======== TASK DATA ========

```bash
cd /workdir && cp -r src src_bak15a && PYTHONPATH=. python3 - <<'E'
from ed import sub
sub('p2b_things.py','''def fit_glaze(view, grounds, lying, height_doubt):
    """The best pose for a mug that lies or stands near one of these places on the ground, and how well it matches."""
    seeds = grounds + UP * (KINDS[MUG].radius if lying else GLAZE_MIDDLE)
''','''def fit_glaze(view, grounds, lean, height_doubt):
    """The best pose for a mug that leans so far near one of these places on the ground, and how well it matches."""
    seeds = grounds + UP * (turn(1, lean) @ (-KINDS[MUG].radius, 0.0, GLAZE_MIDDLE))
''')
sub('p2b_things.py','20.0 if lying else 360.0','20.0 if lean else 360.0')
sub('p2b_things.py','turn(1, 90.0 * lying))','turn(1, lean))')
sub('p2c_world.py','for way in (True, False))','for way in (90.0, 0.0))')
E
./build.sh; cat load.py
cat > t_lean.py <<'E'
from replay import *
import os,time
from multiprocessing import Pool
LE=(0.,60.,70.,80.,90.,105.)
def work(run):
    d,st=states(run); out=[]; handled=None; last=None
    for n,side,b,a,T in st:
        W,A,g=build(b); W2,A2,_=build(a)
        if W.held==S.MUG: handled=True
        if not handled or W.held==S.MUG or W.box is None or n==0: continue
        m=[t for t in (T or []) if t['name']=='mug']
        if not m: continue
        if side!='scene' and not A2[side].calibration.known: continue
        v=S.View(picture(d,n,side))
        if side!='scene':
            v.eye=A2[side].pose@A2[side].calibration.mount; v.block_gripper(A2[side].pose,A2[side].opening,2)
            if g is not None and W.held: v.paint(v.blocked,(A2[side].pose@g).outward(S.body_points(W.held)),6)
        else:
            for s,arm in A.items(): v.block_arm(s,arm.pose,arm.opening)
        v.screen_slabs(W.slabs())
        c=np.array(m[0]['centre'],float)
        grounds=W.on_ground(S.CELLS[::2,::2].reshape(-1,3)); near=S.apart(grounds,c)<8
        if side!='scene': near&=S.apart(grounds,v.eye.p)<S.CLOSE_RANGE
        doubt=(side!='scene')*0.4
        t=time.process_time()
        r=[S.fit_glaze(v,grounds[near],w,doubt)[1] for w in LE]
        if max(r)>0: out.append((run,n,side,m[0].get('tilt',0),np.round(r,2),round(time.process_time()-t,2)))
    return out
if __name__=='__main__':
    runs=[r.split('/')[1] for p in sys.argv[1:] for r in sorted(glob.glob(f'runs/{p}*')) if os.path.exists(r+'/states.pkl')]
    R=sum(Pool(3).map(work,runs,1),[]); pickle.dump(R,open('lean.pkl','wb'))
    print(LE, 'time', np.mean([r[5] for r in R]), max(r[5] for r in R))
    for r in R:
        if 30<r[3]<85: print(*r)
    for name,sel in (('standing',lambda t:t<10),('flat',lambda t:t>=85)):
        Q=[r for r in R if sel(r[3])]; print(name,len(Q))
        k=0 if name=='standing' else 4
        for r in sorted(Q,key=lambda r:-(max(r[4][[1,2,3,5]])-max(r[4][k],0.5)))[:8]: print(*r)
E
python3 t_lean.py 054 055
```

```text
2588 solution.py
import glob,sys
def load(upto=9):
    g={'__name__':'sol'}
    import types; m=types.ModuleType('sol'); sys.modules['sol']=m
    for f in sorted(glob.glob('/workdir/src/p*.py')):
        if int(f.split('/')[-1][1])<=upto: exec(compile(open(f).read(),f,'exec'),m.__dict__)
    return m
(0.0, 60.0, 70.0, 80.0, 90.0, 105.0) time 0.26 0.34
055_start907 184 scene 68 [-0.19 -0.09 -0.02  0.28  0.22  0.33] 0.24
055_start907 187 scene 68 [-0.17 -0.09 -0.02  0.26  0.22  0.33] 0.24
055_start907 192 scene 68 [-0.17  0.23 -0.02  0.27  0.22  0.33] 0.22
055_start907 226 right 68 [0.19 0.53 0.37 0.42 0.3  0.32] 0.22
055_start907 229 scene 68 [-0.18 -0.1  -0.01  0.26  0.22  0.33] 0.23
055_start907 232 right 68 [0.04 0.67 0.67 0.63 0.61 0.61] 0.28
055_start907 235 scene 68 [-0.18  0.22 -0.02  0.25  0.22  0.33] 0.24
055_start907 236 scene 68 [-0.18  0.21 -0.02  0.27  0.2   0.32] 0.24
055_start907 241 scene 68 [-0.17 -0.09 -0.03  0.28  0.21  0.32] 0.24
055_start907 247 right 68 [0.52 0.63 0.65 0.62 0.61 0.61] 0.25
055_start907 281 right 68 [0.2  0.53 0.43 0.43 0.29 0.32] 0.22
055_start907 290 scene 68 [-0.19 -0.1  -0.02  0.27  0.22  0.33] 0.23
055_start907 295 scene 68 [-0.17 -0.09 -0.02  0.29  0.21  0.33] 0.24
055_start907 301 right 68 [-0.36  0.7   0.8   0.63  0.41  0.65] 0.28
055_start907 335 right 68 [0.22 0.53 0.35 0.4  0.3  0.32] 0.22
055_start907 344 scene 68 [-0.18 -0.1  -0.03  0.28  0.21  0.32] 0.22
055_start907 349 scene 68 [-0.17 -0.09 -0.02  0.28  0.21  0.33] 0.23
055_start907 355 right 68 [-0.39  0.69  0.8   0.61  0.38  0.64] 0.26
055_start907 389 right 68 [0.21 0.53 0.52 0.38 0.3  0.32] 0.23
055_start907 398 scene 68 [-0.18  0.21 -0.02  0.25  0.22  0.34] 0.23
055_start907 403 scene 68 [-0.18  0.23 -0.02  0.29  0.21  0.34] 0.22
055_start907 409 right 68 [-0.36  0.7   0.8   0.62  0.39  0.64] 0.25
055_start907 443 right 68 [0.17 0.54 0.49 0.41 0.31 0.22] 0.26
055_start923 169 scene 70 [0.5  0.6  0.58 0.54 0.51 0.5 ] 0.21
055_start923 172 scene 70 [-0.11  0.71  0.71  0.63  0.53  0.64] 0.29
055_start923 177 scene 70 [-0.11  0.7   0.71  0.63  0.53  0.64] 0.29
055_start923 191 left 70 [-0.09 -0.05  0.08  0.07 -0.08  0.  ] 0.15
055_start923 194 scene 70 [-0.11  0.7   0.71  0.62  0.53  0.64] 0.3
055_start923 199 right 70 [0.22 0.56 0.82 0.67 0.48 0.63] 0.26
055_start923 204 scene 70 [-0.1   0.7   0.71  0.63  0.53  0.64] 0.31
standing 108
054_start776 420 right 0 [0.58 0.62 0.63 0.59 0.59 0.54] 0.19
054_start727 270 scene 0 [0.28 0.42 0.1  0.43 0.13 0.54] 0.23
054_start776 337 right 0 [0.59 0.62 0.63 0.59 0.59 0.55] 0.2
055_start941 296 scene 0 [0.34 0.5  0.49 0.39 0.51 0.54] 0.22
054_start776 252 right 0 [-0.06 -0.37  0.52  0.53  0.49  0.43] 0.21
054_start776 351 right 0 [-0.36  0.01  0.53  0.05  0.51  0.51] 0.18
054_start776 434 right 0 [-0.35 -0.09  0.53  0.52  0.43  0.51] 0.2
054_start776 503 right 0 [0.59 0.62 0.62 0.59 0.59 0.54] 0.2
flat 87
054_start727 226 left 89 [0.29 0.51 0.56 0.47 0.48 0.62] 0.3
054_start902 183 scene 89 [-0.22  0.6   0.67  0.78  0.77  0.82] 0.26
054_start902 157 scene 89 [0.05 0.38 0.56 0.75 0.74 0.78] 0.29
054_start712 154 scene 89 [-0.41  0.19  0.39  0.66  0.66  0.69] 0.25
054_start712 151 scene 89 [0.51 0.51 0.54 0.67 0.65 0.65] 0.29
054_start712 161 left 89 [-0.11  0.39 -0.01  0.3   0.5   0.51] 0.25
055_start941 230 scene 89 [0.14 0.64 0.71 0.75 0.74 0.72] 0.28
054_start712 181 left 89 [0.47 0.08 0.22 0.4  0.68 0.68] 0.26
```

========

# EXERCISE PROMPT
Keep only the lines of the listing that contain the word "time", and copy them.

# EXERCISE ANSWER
import os,time
        t=time.process_time()
        if max(r)>0: out.append((run,n,side,m[0].get('tilt',0),np.round(r,2),round(time.process_time()-t,2)))
    print(LE, 'time', np.mean([r[5] for r in R]), max(r[5] for r in R))
(0.0, 60.0, 70.0, 80.0, 90.0, 105.0) time 0.26 0.34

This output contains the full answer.